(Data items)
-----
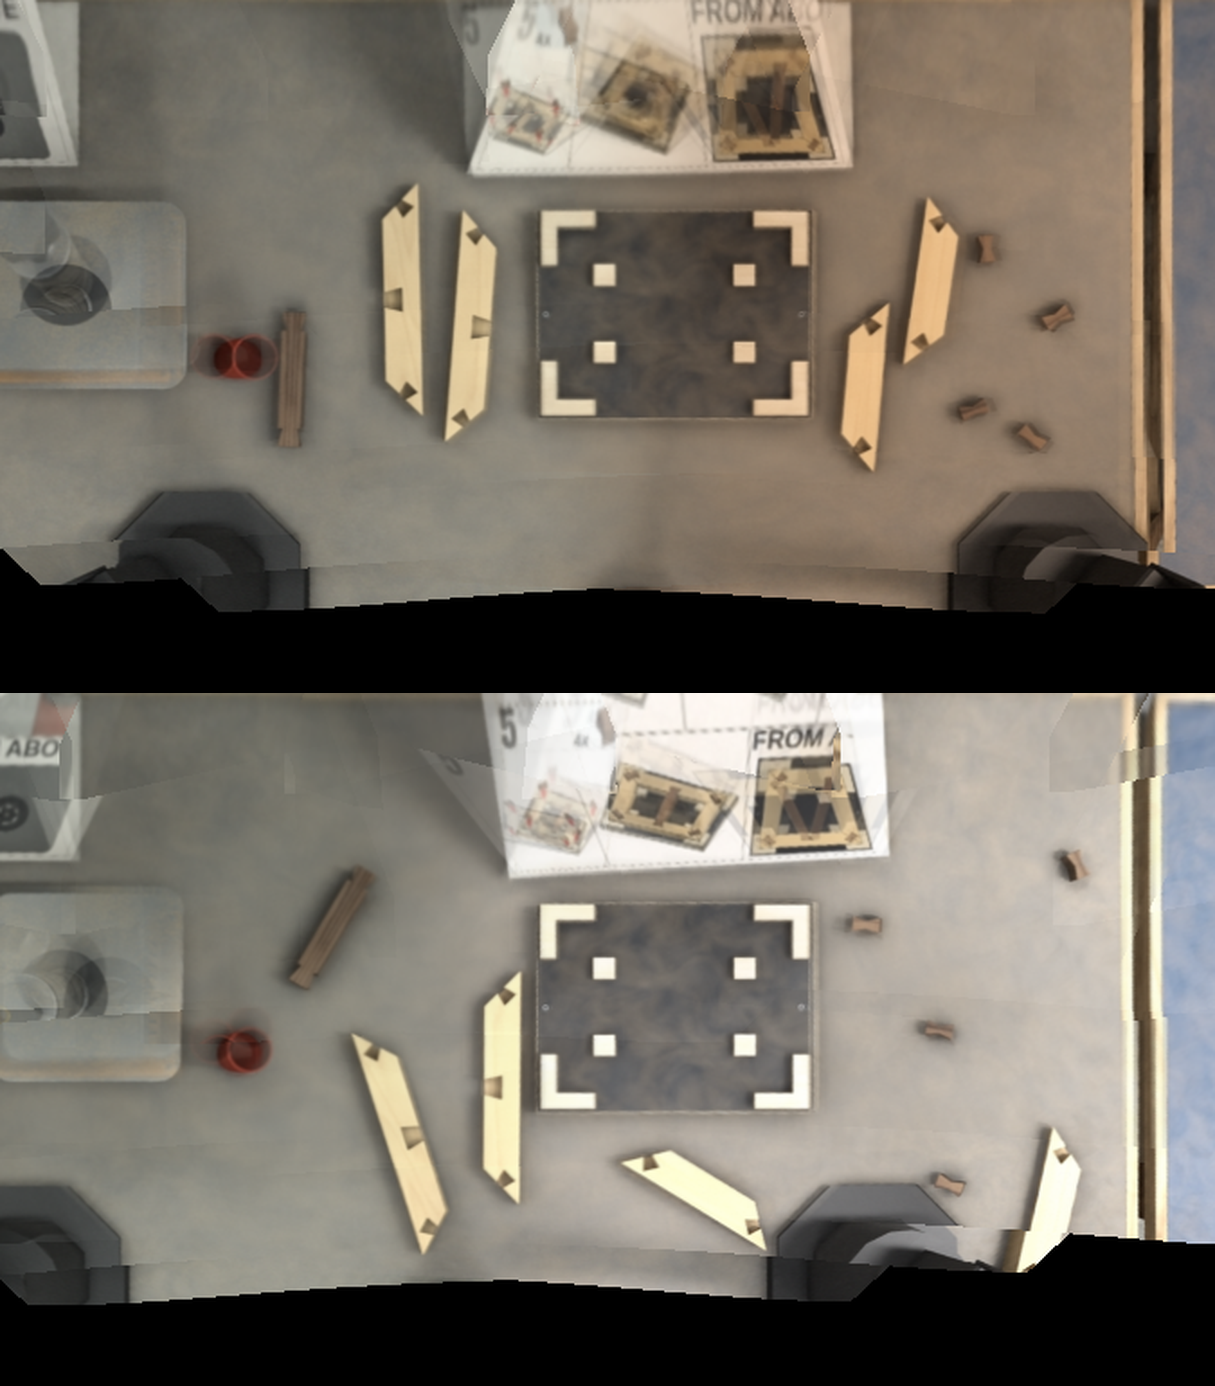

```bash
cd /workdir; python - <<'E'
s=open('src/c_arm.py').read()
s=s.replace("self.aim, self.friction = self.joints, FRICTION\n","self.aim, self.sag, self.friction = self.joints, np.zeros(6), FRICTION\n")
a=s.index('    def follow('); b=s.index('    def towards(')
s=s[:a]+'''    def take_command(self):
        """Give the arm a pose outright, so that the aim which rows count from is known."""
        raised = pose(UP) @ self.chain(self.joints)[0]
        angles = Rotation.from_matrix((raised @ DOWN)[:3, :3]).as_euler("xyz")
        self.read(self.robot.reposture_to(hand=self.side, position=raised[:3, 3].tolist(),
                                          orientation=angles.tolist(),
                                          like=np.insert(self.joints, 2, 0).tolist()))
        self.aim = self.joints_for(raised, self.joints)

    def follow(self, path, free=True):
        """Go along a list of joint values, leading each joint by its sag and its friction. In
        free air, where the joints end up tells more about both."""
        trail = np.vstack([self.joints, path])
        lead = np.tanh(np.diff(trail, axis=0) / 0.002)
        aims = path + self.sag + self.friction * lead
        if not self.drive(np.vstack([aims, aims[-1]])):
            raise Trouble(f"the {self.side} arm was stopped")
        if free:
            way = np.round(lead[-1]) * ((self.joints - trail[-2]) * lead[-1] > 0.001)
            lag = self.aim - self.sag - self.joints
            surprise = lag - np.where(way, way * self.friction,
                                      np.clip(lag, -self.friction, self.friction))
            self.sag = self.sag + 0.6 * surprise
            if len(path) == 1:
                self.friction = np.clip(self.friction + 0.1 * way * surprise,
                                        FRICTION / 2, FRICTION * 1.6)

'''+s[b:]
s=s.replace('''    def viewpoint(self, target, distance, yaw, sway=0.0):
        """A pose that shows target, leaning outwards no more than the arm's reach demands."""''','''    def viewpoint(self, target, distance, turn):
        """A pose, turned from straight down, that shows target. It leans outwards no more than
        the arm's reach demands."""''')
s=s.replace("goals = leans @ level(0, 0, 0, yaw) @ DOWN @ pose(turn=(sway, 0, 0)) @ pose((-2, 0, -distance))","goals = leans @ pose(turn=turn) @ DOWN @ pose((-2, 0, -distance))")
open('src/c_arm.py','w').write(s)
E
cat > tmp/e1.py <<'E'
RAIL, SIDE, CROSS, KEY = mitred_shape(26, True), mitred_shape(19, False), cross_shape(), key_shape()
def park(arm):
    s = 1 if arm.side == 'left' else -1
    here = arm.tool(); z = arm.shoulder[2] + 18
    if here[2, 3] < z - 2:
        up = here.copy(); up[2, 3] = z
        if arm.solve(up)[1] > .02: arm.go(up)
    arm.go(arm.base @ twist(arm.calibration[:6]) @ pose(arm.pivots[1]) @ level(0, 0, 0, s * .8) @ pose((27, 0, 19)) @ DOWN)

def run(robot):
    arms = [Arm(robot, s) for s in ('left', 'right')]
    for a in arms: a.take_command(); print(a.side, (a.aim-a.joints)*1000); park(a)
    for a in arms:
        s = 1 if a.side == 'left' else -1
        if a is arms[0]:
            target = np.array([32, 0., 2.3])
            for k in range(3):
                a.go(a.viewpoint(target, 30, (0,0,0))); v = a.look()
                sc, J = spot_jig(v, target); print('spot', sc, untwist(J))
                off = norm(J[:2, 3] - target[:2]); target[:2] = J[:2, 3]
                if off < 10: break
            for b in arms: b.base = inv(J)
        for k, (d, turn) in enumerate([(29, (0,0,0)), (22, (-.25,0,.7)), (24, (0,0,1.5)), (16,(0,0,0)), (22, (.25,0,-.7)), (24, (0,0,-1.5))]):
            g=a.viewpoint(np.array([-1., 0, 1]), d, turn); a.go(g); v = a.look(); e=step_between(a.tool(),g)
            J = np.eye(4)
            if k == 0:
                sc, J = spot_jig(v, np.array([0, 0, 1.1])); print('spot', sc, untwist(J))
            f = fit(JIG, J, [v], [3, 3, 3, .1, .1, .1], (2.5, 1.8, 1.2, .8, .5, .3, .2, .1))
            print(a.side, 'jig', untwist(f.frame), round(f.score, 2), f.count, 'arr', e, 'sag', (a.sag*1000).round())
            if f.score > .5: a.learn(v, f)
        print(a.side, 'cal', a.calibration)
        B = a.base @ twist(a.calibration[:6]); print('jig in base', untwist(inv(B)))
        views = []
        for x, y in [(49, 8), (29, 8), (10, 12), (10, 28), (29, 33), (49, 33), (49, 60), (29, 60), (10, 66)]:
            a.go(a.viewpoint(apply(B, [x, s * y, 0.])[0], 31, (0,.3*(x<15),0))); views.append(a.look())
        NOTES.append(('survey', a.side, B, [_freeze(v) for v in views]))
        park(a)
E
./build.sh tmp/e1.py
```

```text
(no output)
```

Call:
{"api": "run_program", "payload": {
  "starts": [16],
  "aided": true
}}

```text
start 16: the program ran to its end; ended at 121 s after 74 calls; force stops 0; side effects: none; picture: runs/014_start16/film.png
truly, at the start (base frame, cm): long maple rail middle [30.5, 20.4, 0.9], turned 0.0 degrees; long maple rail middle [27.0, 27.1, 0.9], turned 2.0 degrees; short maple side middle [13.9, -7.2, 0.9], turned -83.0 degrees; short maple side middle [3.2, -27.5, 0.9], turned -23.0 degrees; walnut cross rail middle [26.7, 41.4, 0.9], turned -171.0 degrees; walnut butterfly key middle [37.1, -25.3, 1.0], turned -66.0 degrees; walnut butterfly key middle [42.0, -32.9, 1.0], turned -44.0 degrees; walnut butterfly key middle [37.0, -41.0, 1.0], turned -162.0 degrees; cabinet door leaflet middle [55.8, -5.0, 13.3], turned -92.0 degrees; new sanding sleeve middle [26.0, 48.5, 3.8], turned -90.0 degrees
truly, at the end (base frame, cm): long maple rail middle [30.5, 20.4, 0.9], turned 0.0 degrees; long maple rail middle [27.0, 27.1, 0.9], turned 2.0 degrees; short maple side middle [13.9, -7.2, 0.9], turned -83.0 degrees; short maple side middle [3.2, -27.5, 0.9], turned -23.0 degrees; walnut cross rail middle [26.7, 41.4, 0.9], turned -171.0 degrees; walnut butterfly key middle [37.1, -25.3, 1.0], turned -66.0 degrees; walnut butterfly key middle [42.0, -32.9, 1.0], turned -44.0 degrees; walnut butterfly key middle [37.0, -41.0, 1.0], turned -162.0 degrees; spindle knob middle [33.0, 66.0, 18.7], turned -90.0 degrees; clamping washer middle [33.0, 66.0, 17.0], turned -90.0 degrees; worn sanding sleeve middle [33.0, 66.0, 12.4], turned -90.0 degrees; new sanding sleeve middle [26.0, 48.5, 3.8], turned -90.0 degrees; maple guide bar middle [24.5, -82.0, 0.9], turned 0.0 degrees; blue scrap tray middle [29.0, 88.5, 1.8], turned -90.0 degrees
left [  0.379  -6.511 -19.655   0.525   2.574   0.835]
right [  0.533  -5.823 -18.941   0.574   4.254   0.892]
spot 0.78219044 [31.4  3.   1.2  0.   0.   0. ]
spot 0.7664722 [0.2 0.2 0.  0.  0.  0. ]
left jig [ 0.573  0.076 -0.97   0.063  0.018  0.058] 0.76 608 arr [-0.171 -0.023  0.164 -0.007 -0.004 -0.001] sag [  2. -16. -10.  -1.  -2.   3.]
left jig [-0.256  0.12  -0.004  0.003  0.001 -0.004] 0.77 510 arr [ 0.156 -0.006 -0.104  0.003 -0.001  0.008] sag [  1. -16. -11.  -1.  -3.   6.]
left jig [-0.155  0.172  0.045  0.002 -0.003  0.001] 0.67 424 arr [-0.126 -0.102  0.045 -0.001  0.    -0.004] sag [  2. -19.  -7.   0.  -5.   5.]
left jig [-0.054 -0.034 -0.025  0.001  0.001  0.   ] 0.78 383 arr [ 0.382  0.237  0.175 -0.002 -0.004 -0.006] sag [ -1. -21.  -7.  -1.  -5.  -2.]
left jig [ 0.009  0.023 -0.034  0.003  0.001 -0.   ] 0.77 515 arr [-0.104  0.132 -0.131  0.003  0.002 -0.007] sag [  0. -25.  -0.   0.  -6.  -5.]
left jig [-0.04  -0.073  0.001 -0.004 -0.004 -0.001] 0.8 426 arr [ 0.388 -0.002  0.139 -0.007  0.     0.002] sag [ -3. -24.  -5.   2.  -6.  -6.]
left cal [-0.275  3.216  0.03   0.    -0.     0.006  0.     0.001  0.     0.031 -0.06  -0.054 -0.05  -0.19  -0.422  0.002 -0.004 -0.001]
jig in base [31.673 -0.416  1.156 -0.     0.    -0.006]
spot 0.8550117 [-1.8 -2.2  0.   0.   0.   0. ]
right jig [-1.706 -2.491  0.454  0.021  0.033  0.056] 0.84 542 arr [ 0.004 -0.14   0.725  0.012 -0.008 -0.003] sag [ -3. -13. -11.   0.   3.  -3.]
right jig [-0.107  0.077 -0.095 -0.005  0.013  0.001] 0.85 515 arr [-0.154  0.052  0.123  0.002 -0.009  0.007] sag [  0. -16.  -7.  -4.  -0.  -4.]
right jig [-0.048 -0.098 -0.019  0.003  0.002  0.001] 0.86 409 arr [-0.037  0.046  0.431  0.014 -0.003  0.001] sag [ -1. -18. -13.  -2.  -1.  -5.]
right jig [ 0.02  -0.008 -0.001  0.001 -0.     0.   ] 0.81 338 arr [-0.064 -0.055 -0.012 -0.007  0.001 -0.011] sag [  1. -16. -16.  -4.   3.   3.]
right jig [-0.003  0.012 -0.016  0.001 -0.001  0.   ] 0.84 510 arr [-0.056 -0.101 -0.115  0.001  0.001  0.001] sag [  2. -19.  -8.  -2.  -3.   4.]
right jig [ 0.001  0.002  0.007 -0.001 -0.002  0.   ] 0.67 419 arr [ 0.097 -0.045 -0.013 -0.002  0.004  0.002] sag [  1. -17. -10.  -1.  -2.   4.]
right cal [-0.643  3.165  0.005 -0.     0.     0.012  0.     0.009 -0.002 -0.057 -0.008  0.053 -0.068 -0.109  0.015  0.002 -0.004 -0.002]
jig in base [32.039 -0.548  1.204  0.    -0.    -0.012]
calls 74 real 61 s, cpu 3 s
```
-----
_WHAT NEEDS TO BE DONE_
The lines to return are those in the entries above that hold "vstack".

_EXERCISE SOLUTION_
        trail = np.vstack([self.joints, path])
        if not self.drive(np.vstack([aims, aims[-1]])):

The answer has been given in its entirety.